First off, however, he noted his disappointment at how the pandemic has affected the year’s events – and specifically that the Annual Meeting could not be held in Singapore as originally planned. With his previous role as chief executive at IP Singapore, he had envisioned welcoming INTA delegates to the country “with chicken rice, laksa and all the delicacies we have to offer”. Nonetheless, even in the virtual format, Tang noted that it was important he speak at the Annual Meeting as “INTA and WIPO have a long history of collaboration”.
With that in mind, he spoke of various opportunities that he foresees for the two organisations to work together in the future. A key issue, he said, is in taking advantage of the ongoing shift from tangible to intangible assets taking place in various economies. “At present, we don’t quite know how to value and collateralise these intangible assets – and I think this is a gap that presents an opportunity for WIPO to work with INTA and other associations to better understand this,” he said. “We need to involve those outside of the IP community as well, such as industry leaders and political figures, to look at IP from a broader economic perspective, and how it attracts investments and helps social vibrancy.”
Of course, a key part of Tang’s speech was outlining his approach as head of WIPO. “I promise to build a balanced and inclusive IP ecosystem,” he pledged. “For too long, IP has been seen as something that supports only the biggest companies and most advanced economies.
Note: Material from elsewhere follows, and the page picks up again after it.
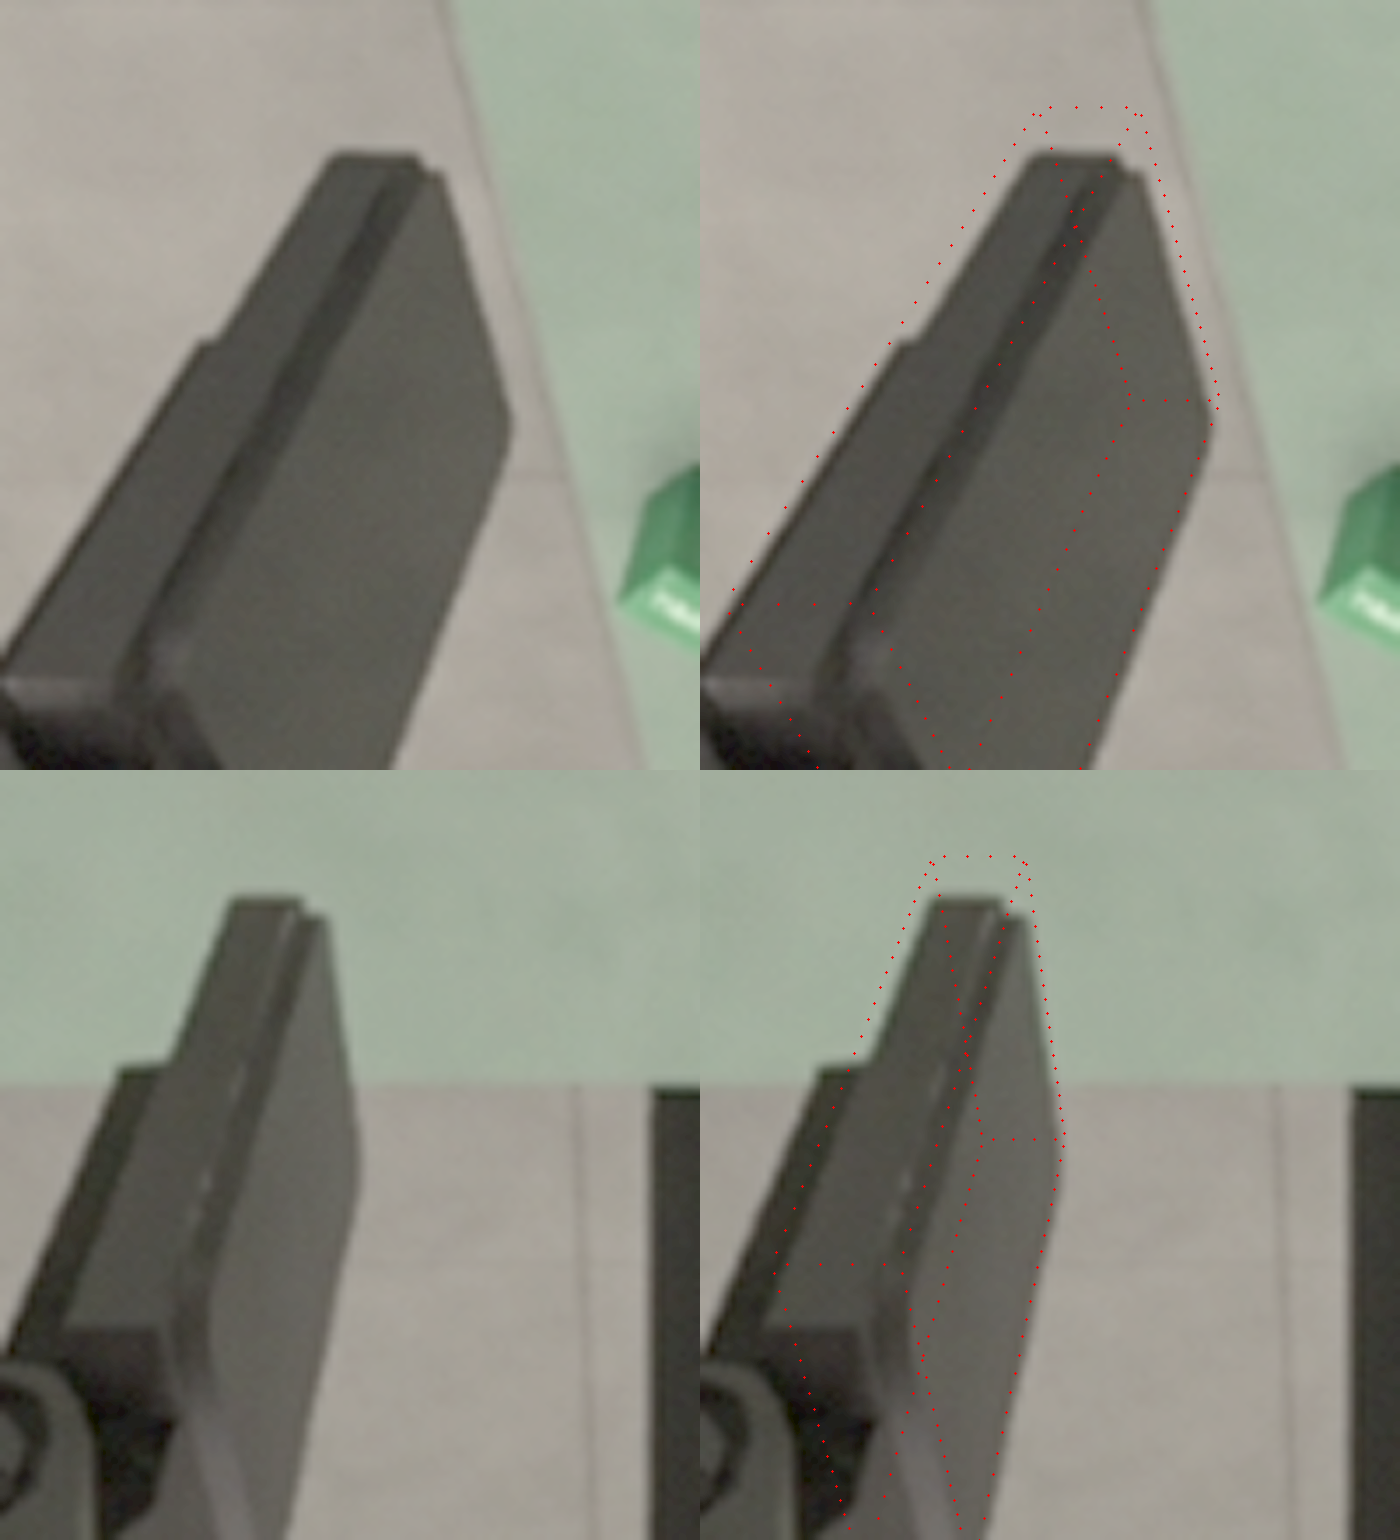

That’s not true anymore.”
As part of that drive, he will urge national IP offices across the world to reinvent themselves “from IP registries to innovation agents” (a phrase he used nearly four years ago in an article for WTR as part of our annual IP Office Innovation Ranking). What does that mean in practice? One element he noted is when IP offices help users with the commercialisation of their intellectual property, an offering that “gets IP into the market”, he says.
While advancing the IP agenda was one theme of Tang’s speech, another was translating it so that it can be better recognised. “We must broaden the role of what we do as an IP community – taking the expertise we have to make sure IP is understood and relevant to the man in the street.”
The opening speeches at major industry conferences are rarely negative or gloomy in tone. Perhaps this year, amid a global pandemic and tough economic challenges across the globe, such a tone would have been forgiven. However, across the first three speeches that opened this year’s Annual Meeting, there was genuine and resounding positivity – that despite the shift to the virtual environment and ongoing anxieties surrounding covid, the community has managed to come together and can now look at building a better IP world for the years ahead.